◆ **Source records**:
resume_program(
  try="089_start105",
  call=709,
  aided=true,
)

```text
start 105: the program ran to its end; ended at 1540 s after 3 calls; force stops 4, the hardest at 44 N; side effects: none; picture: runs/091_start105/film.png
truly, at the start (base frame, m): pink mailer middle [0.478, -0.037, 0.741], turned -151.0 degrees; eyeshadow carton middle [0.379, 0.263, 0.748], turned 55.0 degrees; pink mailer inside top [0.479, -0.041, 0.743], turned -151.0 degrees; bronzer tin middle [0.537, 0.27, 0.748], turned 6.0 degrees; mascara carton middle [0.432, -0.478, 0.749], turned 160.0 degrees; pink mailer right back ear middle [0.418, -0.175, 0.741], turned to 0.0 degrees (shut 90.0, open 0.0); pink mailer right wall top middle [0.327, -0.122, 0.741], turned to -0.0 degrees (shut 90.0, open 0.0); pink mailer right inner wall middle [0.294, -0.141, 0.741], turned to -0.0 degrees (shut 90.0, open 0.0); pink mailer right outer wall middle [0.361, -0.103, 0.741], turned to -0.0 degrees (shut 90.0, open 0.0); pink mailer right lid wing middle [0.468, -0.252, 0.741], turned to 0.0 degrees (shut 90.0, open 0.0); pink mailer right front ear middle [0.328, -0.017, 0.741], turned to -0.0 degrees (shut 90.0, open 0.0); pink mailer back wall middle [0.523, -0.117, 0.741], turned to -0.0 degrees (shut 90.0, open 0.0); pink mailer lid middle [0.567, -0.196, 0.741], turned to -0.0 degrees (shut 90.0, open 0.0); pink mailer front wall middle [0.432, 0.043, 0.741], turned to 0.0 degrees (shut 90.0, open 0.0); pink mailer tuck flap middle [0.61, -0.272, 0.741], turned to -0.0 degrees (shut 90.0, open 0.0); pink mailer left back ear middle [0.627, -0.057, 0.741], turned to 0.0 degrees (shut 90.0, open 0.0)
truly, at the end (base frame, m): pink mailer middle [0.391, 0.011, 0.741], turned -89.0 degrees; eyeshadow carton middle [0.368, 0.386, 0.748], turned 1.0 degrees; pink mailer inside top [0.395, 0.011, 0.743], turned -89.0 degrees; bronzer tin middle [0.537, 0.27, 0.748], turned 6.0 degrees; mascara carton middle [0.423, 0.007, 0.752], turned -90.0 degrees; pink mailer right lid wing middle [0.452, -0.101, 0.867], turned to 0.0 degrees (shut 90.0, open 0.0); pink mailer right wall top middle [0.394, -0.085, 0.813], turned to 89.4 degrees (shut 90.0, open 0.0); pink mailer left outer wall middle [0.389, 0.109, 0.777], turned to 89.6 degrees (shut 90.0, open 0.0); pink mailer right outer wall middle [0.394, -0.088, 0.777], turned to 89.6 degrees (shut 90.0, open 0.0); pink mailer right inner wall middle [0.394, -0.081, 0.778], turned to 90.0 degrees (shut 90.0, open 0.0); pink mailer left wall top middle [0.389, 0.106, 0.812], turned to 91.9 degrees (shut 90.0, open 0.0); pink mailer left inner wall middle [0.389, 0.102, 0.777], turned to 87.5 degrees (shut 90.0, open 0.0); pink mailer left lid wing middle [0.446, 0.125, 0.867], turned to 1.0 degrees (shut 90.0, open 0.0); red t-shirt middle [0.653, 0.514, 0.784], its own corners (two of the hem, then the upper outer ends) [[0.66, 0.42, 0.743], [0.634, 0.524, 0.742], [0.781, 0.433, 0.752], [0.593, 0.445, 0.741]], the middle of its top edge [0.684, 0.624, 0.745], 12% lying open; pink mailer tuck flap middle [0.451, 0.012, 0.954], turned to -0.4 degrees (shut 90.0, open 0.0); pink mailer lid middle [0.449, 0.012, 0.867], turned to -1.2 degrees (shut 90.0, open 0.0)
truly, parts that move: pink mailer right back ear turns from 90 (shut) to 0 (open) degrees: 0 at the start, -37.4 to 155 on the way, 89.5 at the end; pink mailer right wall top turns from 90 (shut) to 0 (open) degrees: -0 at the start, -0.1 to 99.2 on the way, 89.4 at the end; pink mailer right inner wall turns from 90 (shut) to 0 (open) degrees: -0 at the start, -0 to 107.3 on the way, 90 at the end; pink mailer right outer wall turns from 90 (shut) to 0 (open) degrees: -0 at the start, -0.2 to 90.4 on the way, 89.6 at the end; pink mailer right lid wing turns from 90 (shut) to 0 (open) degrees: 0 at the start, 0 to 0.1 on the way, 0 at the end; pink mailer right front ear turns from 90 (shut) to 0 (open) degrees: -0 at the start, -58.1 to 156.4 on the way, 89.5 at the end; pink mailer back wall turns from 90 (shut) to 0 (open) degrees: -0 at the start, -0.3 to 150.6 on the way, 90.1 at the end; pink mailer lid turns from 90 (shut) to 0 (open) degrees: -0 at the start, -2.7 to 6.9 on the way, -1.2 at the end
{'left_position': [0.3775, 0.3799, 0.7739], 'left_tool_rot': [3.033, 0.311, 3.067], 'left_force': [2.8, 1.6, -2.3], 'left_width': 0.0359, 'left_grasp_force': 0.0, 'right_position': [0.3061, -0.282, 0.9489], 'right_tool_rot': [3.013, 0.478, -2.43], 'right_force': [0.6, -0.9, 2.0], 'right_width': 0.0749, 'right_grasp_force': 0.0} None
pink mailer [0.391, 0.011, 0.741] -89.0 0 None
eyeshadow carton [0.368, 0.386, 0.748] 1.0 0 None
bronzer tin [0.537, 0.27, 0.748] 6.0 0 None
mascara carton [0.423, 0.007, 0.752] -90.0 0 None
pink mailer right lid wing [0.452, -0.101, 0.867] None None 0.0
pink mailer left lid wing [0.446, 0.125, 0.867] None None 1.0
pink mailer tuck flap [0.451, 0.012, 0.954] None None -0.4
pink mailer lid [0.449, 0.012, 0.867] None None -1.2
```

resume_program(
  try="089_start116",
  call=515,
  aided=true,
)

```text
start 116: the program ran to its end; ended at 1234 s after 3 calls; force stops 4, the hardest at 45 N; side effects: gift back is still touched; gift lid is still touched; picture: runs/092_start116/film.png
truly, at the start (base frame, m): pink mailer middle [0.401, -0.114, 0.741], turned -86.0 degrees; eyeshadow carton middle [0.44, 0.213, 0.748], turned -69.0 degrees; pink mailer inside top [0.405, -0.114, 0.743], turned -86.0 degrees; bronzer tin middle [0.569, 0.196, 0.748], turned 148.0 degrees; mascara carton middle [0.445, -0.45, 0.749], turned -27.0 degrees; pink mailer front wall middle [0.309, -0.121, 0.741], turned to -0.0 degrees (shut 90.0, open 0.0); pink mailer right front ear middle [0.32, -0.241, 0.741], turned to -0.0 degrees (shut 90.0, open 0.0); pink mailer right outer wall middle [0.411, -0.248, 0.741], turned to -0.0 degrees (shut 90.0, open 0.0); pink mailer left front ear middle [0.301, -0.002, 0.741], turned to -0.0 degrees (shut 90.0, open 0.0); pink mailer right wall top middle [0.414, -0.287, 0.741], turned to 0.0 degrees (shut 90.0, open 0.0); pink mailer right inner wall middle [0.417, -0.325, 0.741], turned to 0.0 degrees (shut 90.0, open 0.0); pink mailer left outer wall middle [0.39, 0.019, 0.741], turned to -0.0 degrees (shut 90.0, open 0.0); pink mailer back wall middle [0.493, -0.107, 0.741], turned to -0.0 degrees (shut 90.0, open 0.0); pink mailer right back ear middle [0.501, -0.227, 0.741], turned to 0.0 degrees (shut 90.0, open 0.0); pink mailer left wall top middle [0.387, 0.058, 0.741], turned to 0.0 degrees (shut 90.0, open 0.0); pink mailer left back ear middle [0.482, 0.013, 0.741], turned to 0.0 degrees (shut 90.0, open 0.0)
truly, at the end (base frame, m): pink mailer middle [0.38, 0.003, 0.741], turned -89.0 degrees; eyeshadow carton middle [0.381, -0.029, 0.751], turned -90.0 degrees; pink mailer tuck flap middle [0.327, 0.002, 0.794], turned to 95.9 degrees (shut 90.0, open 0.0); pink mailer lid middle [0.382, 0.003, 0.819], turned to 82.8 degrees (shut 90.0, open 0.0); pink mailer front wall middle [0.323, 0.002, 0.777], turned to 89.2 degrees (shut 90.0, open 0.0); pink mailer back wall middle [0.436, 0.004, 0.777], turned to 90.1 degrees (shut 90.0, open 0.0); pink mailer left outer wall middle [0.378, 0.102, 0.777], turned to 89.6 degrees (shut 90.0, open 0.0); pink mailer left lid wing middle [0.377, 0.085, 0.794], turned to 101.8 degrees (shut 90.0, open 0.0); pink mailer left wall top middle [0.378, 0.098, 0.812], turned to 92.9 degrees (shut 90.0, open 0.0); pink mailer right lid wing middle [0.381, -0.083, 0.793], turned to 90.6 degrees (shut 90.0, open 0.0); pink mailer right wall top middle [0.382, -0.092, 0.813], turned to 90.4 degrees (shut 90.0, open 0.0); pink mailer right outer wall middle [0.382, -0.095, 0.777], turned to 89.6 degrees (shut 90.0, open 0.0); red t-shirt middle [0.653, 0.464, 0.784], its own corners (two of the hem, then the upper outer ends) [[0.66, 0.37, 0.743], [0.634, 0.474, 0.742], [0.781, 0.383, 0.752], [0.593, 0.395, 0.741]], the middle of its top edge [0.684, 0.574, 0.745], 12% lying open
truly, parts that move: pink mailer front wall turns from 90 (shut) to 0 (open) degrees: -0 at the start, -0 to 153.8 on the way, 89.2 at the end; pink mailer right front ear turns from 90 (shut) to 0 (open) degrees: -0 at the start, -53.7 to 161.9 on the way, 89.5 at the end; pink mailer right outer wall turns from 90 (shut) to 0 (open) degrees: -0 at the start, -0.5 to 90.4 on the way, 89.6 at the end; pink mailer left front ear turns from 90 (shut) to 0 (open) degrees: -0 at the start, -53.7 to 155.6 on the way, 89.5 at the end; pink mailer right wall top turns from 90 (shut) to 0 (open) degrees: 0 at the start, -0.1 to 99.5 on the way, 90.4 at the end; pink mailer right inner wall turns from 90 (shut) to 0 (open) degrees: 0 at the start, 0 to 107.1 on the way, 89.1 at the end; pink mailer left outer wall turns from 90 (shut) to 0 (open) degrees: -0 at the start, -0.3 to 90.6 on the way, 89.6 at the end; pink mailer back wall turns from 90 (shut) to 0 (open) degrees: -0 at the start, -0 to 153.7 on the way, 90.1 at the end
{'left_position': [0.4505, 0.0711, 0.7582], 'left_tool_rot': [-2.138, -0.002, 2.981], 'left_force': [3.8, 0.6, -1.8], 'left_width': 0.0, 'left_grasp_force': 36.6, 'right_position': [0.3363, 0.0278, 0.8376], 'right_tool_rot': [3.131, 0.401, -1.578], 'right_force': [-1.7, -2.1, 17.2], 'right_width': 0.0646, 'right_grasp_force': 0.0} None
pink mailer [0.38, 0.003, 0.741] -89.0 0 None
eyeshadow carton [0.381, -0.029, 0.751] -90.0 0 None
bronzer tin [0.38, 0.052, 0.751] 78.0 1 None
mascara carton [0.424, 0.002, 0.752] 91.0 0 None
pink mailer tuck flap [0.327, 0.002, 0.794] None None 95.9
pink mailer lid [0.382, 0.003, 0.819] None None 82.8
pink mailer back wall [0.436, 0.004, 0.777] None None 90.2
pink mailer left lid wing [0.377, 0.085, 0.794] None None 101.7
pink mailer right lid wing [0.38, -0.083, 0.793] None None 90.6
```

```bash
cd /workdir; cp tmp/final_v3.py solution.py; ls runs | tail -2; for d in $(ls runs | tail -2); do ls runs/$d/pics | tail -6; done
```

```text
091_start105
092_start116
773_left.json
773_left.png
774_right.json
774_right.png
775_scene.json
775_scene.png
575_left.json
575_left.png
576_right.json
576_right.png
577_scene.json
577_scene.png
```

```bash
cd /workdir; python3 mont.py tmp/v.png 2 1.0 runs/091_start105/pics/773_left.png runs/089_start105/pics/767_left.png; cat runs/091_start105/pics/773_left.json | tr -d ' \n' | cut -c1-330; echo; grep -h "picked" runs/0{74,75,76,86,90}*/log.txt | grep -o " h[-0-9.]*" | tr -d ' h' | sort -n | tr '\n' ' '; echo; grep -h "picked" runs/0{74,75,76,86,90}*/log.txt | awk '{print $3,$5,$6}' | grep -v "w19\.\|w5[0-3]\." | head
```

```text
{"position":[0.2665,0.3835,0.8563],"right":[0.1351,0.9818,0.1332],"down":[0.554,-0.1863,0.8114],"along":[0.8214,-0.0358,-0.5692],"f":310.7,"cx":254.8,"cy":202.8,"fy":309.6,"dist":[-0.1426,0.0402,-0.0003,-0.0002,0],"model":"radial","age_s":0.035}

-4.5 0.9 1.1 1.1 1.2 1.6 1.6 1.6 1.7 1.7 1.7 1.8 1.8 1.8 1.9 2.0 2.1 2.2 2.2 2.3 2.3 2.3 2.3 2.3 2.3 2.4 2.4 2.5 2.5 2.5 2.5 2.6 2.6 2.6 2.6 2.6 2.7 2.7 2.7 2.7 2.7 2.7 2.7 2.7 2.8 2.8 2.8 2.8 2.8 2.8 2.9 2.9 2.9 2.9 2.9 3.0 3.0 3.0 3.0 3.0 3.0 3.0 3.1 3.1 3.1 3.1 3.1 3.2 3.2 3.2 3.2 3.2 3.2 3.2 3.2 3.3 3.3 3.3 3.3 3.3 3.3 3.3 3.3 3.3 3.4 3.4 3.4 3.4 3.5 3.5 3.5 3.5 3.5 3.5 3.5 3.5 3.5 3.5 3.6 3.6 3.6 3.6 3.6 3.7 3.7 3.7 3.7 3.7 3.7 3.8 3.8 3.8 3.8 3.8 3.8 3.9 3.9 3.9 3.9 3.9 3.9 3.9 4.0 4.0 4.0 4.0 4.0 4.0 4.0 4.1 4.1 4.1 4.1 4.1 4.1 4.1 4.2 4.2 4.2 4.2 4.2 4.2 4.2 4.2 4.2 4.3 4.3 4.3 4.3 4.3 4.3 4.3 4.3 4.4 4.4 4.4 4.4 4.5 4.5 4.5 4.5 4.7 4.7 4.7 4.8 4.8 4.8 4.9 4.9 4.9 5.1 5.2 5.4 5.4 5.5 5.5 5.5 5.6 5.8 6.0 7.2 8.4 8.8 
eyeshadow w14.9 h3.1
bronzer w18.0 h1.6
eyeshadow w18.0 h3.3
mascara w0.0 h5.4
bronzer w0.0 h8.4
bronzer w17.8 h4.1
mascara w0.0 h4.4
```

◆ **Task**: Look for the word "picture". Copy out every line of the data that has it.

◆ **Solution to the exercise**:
start 105: the program ran to its end; ended at 1540 s after 3 calls; force stops 4, the hardest at 44 N; side effects: none; picture: runs/091_start105/film.png
start 116: the program ran to its end; ended at 1234 s after 3 calls; force stops 4, the hardest at 45 N; side effects: gift back is still touched; gift lid is still touched; picture: runs/092_start116/film.png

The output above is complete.